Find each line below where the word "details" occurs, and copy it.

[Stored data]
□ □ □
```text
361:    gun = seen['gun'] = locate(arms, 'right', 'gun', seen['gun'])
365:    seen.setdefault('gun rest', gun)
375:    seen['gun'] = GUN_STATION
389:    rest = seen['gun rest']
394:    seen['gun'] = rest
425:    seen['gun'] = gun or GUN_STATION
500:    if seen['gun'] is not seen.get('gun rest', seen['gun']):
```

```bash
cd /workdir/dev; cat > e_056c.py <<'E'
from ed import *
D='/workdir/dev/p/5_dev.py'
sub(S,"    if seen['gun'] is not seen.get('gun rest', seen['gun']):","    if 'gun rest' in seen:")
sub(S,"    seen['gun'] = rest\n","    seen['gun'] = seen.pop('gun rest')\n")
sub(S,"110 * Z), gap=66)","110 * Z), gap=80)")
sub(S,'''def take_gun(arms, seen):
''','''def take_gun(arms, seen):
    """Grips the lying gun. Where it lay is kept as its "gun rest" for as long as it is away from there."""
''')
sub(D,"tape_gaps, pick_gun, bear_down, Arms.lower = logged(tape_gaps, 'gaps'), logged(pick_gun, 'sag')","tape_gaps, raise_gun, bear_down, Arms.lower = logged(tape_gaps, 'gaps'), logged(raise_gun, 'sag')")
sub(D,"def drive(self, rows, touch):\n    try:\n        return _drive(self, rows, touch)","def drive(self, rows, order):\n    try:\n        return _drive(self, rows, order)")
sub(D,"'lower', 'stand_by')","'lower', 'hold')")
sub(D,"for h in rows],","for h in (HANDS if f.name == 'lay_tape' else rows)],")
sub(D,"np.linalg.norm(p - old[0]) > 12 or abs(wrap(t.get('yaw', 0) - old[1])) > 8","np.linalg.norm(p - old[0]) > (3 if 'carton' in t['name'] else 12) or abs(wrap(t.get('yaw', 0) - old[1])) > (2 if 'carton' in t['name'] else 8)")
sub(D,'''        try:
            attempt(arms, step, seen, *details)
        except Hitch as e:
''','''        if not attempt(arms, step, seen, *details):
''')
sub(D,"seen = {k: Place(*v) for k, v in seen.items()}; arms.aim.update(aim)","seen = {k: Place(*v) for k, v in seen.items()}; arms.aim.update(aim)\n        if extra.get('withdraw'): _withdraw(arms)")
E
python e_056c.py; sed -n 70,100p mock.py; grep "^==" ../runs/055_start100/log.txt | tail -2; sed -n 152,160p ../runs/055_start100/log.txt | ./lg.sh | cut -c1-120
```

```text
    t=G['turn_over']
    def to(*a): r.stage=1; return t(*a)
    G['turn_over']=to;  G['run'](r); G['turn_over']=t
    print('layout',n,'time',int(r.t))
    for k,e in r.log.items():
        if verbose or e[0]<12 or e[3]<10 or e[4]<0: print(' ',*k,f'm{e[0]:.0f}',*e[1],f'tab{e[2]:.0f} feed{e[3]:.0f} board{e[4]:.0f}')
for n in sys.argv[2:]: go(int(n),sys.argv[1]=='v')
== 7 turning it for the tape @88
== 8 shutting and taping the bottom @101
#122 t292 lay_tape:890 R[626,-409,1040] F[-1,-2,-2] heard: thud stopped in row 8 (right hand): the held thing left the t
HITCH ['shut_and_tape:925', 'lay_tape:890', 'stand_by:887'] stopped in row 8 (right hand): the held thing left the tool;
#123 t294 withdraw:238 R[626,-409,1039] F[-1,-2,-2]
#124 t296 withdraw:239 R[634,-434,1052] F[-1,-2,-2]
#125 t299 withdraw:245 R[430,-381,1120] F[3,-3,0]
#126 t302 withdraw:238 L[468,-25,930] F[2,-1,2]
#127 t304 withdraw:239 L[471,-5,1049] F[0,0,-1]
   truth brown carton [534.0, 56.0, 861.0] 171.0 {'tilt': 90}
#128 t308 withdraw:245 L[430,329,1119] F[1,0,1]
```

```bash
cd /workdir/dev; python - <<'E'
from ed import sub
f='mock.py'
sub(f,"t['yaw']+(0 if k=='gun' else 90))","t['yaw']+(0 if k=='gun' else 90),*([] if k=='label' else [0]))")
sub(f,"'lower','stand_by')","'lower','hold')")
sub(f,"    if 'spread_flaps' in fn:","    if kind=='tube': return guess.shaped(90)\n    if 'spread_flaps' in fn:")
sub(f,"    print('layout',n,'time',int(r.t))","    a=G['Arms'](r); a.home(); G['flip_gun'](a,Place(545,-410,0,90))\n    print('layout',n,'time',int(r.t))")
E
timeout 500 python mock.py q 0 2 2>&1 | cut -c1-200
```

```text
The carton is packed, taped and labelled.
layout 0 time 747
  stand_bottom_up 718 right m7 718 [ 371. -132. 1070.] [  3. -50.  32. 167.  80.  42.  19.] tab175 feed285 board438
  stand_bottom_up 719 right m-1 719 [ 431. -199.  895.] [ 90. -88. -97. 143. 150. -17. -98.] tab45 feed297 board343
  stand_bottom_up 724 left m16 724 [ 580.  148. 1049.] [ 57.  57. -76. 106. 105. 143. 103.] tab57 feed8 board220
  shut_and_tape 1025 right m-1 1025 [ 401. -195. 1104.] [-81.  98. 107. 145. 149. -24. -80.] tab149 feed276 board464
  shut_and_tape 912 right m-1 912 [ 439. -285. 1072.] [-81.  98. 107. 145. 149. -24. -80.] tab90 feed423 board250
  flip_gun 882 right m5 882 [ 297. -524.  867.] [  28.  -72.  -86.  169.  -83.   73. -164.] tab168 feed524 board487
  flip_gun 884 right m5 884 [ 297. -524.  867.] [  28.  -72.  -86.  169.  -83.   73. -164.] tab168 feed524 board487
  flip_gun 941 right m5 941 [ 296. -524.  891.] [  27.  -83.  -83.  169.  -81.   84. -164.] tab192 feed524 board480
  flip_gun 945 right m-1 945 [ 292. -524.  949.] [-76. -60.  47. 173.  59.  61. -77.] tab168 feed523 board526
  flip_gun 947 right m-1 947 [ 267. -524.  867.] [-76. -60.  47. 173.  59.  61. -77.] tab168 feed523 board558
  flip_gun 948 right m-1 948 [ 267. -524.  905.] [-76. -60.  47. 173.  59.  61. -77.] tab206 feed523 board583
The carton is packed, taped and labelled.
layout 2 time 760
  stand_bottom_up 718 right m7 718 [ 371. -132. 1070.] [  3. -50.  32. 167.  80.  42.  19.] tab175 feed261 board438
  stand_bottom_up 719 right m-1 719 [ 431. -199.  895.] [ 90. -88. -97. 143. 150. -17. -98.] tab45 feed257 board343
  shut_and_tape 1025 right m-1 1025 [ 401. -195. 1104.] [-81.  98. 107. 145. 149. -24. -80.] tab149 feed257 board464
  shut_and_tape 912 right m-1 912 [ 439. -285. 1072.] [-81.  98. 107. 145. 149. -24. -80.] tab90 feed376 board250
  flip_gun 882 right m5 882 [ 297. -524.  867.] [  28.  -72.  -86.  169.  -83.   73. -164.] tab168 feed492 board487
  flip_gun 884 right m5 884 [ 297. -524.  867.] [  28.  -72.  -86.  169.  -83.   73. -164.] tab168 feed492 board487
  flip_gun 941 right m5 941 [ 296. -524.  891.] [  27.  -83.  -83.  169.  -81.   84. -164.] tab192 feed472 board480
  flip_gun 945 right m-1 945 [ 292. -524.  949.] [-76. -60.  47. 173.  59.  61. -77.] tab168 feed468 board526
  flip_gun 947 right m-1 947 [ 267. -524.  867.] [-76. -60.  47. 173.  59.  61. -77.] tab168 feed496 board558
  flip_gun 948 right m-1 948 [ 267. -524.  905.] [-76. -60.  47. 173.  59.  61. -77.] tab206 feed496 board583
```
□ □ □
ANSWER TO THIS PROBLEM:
            attempt(arms, step, seen, *details)
''','''        if not attempt(arms, step, seen, *details):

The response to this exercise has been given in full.